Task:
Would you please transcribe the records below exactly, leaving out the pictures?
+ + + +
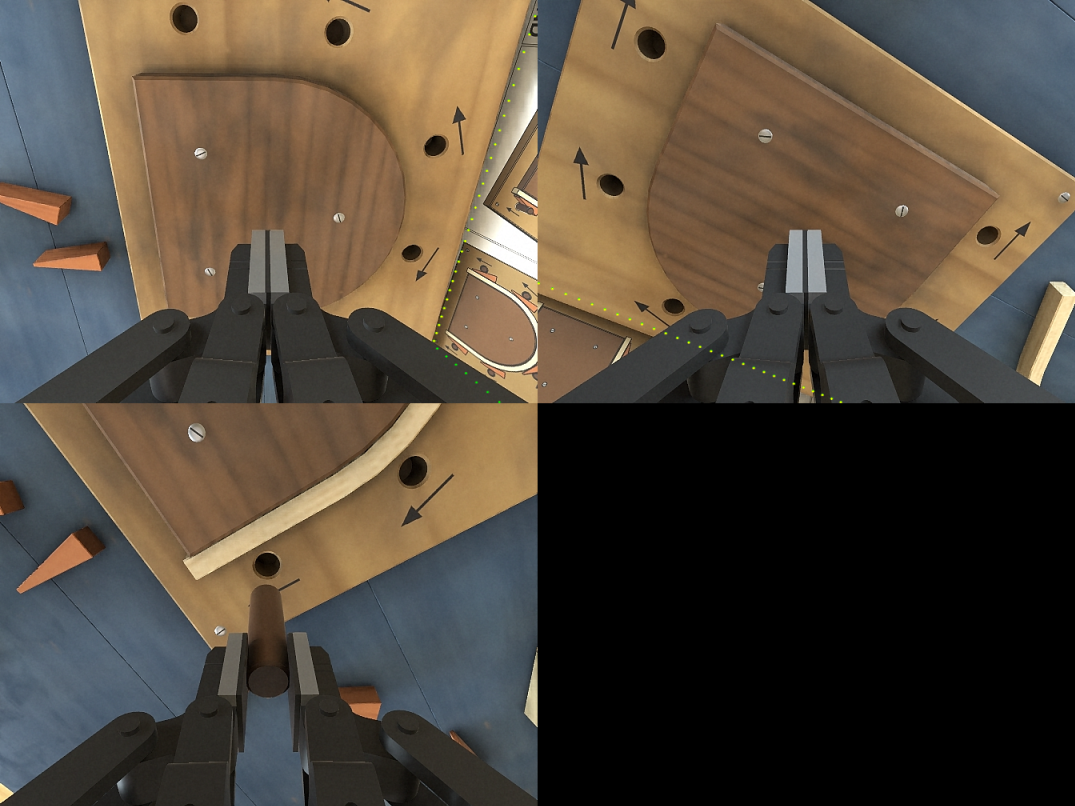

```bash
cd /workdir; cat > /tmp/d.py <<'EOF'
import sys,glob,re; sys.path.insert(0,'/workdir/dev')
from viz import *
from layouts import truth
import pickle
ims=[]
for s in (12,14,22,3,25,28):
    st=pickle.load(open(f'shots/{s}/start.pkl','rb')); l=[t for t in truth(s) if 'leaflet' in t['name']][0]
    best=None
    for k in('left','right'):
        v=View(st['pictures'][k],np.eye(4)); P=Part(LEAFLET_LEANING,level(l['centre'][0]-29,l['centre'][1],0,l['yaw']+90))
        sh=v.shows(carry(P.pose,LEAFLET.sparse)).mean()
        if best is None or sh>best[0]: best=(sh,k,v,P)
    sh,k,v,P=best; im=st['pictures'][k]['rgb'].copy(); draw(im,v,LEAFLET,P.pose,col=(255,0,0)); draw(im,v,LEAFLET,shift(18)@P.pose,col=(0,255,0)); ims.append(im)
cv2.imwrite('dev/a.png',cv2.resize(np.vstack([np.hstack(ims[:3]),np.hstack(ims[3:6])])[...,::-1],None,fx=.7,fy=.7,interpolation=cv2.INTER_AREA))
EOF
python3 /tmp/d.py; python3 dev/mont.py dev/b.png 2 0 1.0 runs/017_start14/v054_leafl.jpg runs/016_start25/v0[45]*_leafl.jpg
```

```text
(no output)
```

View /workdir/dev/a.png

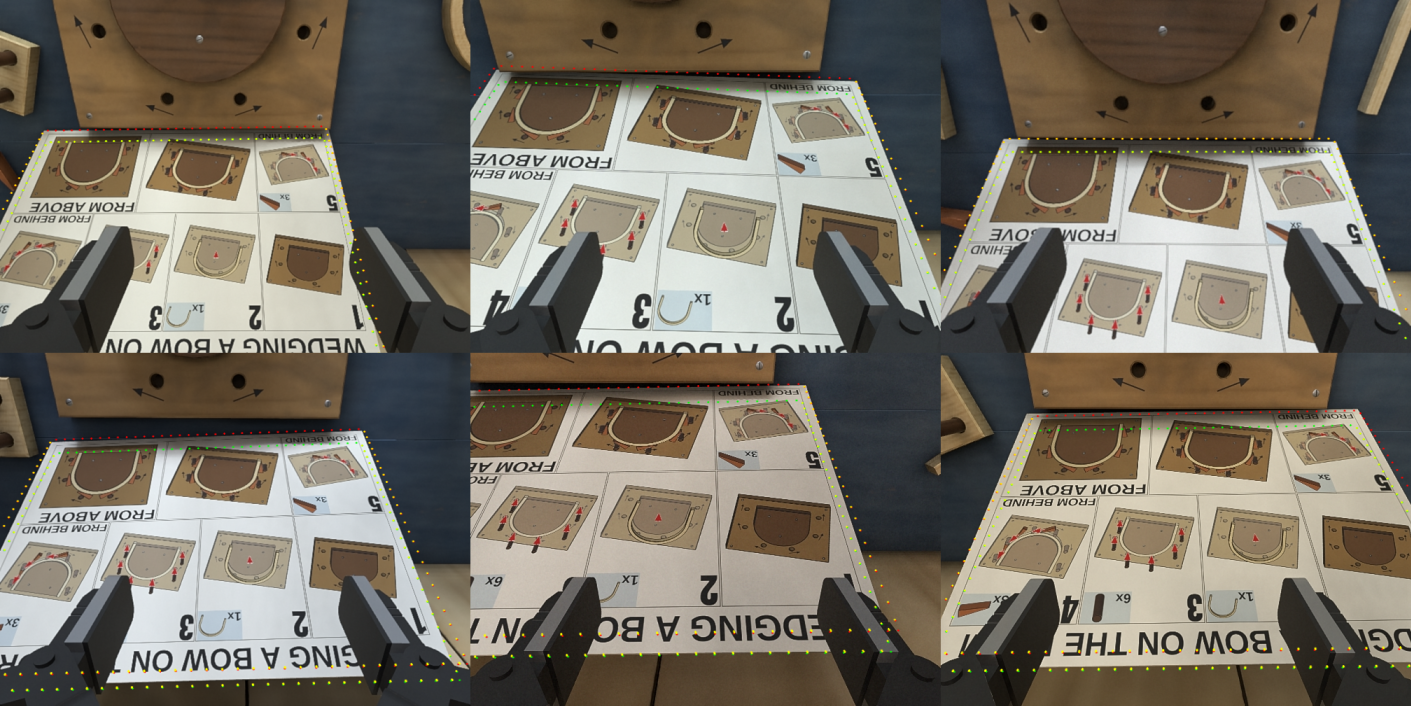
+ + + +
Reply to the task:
```bash
cd /workdir; cat > /tmp/d.py <<'EOF'
import sys,glob,re; sys.path.insert(0,'/workdir/dev')
from viz import *
from layouts import truth
import pickle
ims=[]
for s in (12,14,22,3,25,28):
    st=pickle.load(open(f'shots/{s}/start.pkl','rb')); l=[t for t in truth(s) if 'leaflet' in t['name']][0]
    best=None
    for k in('left','right'):
        v=View(st['pictures'][k],np.eye(4)); P=Part(LEAFLET_LEANING,level(l['centre'][0]-29,l['centre'][1],0,l['yaw']+90))
        sh=v.shows(carry(P.pose,LEAFLET.sparse)).mean()
        if best is None or sh>best[0]: best=(sh,k,v,P)
    sh,k,v,P=best; im=st['pictures'][k]['rgb'].copy(); draw(im,v,LEAFLET,P.pose,col=(255,0,0)); draw(im,v,LEAFLET,shift(18)@P.pose,col=(0,255,0)); ims.append(im)
cv2.imwrite('dev/a.png',cv2.resize(np.vstack([np.hstack(ims[:3]),np.hstack(ims[3:6])])[...,::-1],None,fx=.7,fy=.7,interpolation=cv2.INTER_AREA))
EOF
python3 /tmp/d.py; python3 dev/mont.py dev/b.png 2 0 1.0 runs/017_start14/v054_leafl.jpg runs/016_start25/v0[45]*_leafl.jpg
```

```text
(no output)
```

View /workdir/dev/a.png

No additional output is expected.